Kamis, 20 Agustus 2020

Mencari Masjid Pada Masa PJJ

 
Gambar di atas tersebar luas di media sosial sebagai ajakan kepada pihak takmir memasang perangkat Wifi di masjid untuk memudahkan anak-anak yang bermukim di sekitar masjid melakukan pembelajaran jarak jauh (PJJ) selama masa pandemi. Saya amati di beranda Facebook, sebagian pertemanan yang membagikan gambar tadi menunjukkan sikap setuju dengan menuliskan status ajakan agar pihak takmir merealisasikan gagasan tersebut, sedangkan sebagian yang lain menunjukkan kekhawatiran dengan dipasangnya perangkat WiFi di masjid justru akan menyebabkan kalangan pemuda menyalahgunakannya untuk bermain game online, sehingga melalaikan dari aktivitas peribadatan di masjid.

Saya memiliki posisi yang berbeda di antara kedua sikap tadi, yakni tidak begitu saja menyetujuinya dan tidak perlu merasa khawatir jika saja pemasangan Wifi di masjid bukan hanya difahami secara teknis-instrumental sebatas instalasi perangkat, tetapi juga difahami dalam perspektif sosial dan kultural keagamaan. Sebelum membahas persoalan ini, tulisan ini akan terlebih dahulu mengupas peran masjid dalam bidang pendidikan dan akar asal muasalnya, yang ironisnya dari masa ke masa semakin menyempit sebatas pada pengajaran baca dan tulis Al-Qur’an bagi anak usia dini, sedangkan pendidikan selainnya telah diserahkan kepada institusi pendidikan formal sesuai jenjang pendidikan yang telah diatur oleh penyelenggara negara.

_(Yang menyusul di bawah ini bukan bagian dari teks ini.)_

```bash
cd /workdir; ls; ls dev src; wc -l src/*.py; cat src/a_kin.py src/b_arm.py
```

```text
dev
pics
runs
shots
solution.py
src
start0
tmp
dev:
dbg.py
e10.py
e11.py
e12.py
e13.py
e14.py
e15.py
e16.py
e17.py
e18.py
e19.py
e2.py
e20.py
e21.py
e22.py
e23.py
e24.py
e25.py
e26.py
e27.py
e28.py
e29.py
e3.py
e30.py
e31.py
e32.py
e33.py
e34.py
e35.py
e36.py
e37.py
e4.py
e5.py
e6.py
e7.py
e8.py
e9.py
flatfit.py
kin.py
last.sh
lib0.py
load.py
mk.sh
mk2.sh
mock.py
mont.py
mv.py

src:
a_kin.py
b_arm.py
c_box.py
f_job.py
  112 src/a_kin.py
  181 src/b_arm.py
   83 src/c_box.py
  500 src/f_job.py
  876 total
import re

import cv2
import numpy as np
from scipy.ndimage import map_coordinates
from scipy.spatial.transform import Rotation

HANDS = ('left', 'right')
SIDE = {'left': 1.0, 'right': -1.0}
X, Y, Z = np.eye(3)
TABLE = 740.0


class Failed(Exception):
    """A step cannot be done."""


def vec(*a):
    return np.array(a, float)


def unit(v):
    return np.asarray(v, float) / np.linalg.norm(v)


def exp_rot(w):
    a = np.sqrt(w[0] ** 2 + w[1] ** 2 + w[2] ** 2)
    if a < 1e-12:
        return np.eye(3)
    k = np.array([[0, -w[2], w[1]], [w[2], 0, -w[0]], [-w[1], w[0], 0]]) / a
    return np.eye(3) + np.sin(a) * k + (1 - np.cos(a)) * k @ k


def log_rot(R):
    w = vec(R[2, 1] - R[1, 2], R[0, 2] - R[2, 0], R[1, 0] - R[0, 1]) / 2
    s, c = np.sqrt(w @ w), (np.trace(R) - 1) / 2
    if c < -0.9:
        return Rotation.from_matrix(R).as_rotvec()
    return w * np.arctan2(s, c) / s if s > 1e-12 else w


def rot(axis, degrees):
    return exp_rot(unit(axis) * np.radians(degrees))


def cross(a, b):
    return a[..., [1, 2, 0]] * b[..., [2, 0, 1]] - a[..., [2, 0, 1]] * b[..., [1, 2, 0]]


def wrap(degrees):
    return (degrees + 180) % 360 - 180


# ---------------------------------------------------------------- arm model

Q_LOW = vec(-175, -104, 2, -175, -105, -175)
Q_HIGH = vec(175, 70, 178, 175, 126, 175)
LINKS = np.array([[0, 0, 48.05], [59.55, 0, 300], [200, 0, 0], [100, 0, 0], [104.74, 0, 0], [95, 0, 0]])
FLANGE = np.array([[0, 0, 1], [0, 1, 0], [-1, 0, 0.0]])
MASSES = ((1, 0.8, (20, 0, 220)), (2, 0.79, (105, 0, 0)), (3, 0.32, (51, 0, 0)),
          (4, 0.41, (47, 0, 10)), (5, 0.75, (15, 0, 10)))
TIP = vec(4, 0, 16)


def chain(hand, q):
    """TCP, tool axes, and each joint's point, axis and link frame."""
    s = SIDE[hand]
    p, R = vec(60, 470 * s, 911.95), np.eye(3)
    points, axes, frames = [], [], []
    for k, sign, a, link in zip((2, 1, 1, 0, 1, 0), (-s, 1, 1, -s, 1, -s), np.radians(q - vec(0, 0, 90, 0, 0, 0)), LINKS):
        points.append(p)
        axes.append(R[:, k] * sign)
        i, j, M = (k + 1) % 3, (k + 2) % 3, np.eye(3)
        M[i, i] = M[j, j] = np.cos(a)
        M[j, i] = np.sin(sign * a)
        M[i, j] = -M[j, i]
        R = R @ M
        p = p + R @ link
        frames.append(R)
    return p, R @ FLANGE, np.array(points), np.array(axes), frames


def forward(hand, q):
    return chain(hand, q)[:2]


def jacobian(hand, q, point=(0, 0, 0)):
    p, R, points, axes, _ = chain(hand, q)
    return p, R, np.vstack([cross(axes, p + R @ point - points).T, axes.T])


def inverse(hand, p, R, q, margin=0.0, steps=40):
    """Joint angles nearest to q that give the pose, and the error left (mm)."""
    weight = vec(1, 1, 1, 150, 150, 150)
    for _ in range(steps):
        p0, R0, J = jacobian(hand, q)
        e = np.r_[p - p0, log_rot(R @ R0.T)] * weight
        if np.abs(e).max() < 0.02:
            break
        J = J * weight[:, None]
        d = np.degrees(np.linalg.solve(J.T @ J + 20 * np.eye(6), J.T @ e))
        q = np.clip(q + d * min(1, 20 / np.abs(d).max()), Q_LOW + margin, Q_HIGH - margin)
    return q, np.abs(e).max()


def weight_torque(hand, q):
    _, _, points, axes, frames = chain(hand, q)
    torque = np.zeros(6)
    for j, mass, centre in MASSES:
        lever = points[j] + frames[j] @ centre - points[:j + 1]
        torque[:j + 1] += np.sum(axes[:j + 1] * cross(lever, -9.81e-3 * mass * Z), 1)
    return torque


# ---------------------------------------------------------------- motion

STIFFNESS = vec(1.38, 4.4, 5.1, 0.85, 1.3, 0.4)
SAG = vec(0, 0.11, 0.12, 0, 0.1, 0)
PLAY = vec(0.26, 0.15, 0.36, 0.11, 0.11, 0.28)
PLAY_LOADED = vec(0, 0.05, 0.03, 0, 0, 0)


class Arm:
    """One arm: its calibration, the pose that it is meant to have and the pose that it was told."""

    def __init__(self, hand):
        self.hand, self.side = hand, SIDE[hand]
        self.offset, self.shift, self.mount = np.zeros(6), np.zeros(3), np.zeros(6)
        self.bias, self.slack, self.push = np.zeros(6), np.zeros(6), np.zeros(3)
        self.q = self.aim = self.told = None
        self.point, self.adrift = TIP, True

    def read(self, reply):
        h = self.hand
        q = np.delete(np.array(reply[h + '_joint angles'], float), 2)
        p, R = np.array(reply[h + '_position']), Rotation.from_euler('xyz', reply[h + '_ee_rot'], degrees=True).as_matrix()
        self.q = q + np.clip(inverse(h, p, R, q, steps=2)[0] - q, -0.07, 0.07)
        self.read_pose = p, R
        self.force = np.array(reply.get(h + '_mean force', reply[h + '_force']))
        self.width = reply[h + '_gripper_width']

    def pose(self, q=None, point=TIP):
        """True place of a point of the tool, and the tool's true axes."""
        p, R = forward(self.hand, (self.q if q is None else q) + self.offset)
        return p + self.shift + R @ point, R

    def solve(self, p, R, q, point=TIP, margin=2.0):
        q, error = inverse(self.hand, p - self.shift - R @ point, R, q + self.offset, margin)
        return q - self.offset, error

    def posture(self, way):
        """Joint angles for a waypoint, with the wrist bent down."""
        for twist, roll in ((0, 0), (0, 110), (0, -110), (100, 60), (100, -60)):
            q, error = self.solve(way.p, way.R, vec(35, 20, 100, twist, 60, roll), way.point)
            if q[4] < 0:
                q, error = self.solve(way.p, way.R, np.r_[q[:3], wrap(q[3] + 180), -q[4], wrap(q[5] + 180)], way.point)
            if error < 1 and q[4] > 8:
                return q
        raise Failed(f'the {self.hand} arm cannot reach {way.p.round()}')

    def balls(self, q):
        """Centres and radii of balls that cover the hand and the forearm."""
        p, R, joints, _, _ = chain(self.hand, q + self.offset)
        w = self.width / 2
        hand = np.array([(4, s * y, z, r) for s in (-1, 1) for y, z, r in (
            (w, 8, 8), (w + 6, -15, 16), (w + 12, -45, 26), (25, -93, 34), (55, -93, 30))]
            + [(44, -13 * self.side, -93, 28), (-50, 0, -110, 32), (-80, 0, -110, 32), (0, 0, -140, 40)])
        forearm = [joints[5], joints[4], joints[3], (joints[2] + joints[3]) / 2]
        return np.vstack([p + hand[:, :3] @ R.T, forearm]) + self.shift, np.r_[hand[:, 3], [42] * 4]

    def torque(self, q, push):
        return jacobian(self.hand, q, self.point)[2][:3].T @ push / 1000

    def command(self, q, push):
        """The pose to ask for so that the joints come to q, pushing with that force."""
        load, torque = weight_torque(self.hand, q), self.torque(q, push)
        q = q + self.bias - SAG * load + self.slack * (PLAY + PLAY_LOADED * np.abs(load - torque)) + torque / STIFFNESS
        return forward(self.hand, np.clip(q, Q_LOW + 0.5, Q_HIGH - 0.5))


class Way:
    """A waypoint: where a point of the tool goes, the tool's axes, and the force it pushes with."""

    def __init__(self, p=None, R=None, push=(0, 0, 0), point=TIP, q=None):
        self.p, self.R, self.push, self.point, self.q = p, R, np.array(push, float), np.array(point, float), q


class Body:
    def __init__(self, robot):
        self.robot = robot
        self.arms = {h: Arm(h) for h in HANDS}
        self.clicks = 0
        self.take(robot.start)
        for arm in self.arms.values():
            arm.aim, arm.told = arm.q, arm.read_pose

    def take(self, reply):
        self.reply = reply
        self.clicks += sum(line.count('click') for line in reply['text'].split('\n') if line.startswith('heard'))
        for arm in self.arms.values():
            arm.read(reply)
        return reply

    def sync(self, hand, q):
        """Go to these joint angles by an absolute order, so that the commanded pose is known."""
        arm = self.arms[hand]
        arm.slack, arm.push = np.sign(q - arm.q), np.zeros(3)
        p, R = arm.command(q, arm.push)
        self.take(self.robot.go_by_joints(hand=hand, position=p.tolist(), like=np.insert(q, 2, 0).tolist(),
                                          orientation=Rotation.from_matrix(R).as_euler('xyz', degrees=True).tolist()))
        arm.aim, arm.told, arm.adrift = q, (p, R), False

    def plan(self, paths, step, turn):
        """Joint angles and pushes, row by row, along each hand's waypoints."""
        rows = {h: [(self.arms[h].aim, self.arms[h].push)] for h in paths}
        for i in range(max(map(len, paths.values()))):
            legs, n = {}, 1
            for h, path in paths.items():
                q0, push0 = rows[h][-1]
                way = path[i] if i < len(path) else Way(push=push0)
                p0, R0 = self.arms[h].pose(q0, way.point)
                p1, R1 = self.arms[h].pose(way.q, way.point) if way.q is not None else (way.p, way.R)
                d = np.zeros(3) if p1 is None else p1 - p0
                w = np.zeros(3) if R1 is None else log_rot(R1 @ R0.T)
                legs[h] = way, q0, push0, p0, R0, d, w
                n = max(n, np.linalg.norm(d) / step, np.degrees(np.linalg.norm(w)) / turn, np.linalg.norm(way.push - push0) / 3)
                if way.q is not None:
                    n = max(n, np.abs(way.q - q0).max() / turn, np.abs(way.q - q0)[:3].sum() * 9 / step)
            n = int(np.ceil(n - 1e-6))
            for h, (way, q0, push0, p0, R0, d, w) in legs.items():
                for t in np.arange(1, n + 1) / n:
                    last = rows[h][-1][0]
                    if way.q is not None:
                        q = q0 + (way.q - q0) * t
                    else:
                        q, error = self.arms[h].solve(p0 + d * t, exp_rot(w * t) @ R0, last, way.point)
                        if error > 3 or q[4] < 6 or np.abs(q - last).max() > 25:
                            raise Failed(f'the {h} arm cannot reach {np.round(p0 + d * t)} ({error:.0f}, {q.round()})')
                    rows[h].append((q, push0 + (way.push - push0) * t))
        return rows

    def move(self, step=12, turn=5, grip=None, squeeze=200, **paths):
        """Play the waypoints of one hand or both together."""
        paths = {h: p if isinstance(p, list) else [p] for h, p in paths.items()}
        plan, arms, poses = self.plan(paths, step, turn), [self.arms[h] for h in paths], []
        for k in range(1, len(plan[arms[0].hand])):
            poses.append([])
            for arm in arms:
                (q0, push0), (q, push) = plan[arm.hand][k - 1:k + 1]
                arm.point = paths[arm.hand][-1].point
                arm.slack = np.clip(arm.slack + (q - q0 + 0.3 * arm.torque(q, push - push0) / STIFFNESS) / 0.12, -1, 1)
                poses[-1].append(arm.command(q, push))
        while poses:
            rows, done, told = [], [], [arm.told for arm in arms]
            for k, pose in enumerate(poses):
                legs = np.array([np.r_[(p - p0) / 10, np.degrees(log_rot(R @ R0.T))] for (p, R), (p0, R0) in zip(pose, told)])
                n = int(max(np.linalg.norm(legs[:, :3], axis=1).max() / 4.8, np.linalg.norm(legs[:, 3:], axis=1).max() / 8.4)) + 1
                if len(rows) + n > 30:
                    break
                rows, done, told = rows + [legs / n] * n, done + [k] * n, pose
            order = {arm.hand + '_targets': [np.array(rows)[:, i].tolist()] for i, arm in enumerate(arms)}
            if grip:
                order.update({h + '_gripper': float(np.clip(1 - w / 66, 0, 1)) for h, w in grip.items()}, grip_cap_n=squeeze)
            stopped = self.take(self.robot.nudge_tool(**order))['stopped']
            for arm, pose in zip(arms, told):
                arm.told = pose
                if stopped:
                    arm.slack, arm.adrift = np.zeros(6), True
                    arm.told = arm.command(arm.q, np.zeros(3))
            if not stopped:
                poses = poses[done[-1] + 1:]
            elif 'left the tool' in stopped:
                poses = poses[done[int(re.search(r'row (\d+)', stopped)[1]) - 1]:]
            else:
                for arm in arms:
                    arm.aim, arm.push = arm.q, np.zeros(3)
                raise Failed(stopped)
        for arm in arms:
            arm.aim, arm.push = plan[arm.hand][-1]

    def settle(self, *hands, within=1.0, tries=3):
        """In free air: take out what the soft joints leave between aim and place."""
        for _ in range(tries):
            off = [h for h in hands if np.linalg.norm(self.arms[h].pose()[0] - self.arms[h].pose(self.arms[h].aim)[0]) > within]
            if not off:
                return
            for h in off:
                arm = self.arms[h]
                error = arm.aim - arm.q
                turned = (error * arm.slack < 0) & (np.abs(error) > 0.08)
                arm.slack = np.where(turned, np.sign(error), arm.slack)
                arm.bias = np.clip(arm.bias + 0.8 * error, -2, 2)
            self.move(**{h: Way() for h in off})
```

Penyempitan peran pendidikan tersebut menjadikan masjid tidak banyak memiliki andil dalam pembentukan intelektualitas jama’ahnya, terlebih dikaitkan dengan keimanan dan aktualisasinya dalam keberIslaman sehari-hari. Termasuk dampak dari penyempitan peran tersebut ialah kegagapan masjid dalam menghadapi permasalahan PJJ. Dalam konteks inilah ajakan di media sosial untuk memasang perangkat Wifi dapat difahami sebagai kegelisahan berbalut harapan umat Islam untuk mencari masjid yang mampu berperan menuntaskan permasalahan dan pemenuhan kebutuhan yang terbilang mendesak untuk ditangani. Pertanyaannya lalu, di manakah masjid tersebut berada? Sudahkan ditemukan?